After breakfast we took a walk through the city of Saint-Gall, visited the cathedral, and finally visited the Stiftsbibliothek. This famous library used to be the library of the Abbot of the convent of Saint-Gall. I don’t know if the convent is still in operation, but the building where the library is located is now used as a parochial high-school, so this is the one high school that has a world-renowned library of the 18th century (I am pretty sure they don’t let the students loose in the library).
The library is a real dream for anyone who likes books. It is not very large (but still a lot larger than my library at home), but it has two levels, beautiful bookshelves and display cabinets, and over 150,000 volumes. I could just sit there for hours and hours.
We left Saint-Gall at about noon, headed for Geneve. We were to arrive at 3 pm, but Aurel had to work and would first be able to meet us at 7 pm, so we figured we would be tourists for a few hours. No soon had we left Saint-Gall that a heavy storm started pouring buckets over the highway. Poor Chrissy had to drive all the way to Geneve under the downpour, but as soon as we got to the city the rain stopped and we started out tour. Geneve is a lovely city, nestled against the southeastern shore of Lac Leman. The old city dates back to at least the 10th century, and in the 16th century became the center of the religious reformation. Calvin himself did most of his work in Geneve, and the city became the bastion of the Reform movement in Switzerland (a tradition that is proudly maintained in the city to these days).

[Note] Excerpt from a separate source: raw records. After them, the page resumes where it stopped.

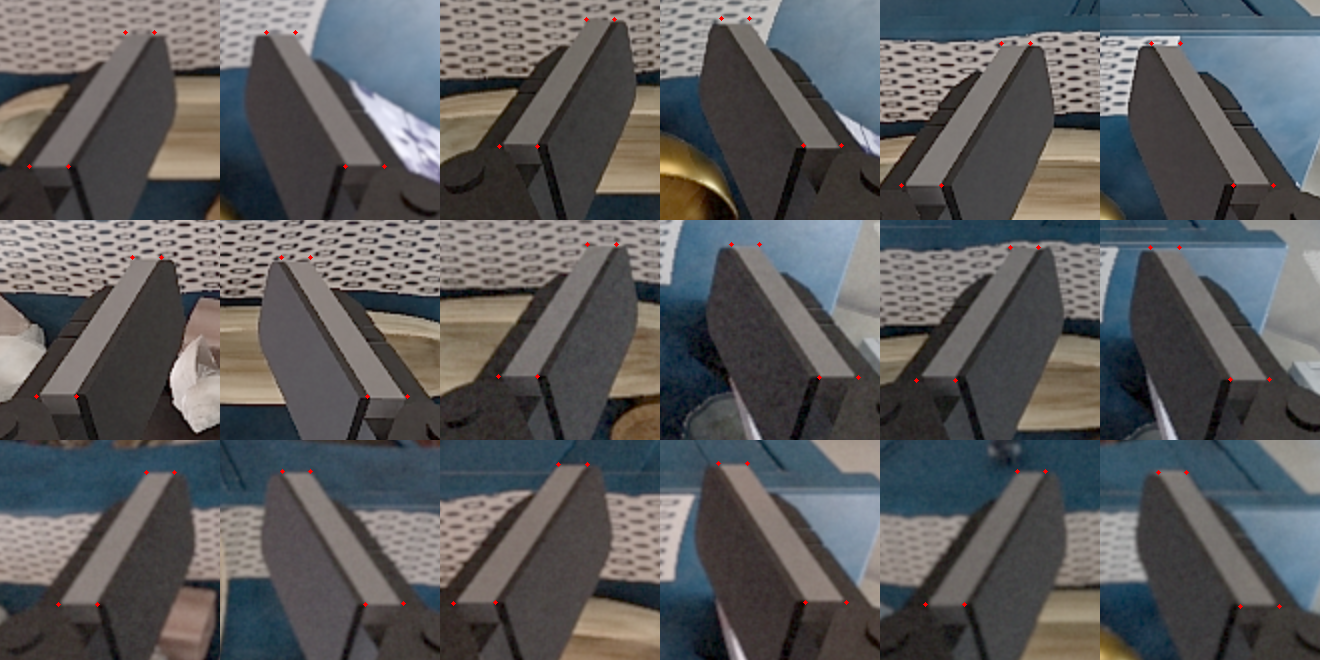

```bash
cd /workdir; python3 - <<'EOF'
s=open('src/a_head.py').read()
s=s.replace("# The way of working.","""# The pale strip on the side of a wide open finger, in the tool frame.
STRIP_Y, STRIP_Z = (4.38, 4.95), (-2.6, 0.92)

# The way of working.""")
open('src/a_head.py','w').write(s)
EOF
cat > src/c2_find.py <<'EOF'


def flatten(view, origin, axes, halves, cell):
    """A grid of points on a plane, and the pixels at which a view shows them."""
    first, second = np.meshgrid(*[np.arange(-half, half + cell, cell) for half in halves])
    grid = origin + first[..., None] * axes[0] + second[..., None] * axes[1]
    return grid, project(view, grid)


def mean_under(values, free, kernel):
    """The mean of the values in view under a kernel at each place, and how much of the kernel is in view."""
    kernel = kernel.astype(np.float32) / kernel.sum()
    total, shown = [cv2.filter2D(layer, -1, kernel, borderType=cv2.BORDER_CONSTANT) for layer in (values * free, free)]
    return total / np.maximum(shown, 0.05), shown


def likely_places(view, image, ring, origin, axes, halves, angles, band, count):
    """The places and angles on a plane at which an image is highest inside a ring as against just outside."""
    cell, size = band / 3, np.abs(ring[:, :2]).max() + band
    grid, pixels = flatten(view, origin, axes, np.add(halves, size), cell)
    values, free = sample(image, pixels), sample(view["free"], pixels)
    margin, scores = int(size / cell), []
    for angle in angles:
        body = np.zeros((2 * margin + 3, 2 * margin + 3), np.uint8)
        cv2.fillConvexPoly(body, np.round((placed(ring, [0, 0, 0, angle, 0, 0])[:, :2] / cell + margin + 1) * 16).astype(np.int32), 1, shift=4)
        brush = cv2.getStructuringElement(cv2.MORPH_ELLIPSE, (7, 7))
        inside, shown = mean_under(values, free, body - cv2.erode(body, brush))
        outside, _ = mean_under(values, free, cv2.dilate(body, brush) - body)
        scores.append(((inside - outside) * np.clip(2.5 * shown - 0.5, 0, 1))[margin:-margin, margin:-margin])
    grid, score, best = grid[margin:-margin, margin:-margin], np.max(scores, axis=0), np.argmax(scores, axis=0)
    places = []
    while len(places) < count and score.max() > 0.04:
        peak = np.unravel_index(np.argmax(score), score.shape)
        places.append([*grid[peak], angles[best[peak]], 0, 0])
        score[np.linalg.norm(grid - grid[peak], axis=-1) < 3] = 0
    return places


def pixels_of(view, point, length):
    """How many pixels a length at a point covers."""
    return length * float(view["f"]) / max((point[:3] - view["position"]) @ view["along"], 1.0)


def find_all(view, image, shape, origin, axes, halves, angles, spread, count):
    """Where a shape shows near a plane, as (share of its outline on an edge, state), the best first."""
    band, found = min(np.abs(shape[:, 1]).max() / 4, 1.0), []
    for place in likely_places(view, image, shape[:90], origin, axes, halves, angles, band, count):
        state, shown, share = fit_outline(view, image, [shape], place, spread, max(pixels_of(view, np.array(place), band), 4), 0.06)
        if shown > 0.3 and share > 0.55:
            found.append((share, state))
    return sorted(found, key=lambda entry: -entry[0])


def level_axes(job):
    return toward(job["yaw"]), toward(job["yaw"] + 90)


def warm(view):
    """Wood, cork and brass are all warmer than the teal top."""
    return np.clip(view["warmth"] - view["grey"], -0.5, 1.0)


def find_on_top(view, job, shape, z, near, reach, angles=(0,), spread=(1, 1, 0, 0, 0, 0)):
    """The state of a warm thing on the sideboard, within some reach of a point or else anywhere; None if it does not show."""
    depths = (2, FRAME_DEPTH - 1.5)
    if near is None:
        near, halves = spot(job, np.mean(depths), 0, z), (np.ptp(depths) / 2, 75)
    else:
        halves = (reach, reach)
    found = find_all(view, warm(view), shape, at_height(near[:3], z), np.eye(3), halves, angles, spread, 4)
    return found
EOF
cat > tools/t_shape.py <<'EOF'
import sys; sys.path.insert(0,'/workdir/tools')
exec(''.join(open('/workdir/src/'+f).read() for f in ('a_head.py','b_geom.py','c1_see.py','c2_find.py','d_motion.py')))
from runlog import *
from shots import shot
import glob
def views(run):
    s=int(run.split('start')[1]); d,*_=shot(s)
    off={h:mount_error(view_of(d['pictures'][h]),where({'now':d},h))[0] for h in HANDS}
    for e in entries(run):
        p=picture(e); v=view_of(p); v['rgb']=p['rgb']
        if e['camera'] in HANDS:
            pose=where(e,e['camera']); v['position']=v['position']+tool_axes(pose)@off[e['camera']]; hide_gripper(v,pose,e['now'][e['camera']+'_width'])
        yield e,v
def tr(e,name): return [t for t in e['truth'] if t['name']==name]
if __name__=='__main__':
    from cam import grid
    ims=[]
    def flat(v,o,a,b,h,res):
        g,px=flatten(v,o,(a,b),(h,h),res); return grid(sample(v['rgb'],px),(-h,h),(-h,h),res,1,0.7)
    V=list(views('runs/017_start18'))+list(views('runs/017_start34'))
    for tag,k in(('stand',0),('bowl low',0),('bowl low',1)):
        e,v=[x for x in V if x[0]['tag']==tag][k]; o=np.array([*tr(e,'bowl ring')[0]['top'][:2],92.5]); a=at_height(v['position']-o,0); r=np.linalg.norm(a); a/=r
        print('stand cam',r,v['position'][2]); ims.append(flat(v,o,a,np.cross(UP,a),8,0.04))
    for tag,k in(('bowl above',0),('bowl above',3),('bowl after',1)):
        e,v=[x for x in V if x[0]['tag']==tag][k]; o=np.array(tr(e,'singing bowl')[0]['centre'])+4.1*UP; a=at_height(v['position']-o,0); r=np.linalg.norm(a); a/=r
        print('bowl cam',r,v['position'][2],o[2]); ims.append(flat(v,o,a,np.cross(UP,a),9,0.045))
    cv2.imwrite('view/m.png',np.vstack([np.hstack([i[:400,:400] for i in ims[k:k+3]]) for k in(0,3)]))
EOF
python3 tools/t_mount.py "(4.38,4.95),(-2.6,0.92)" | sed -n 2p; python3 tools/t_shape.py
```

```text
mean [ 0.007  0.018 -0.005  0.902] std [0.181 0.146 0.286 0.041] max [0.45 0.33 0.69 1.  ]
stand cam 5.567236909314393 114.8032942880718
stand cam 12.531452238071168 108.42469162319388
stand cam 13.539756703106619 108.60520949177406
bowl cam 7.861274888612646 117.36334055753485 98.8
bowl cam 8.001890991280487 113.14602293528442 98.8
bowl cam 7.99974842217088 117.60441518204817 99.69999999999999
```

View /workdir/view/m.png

Here are some very cool pictures we took from the tower of the cathedral, along the Wall of the Reformation, and along the shore of Lac Leman. The only problem of being a tourist is that you forget to eat, so come 5:30 pm we were pretty hungry. And then we discovered the sad truth about Geneve: These poor people don’t eat! At least they don’t eat between 3 pm and 7 pm, when all restaurants are closed. You can have a beer or an orange juice, but absolutely no food. Coming from Mexico and Germany, where there are eating places in every corner, we were sadly disappointed and ravenous by the time we met Aurel at the train station. Fortunately he is a fabulous host, and after a few minutes chit chat at the house he suggested we go out to his local restaurant, where we once again had a delicious fondue.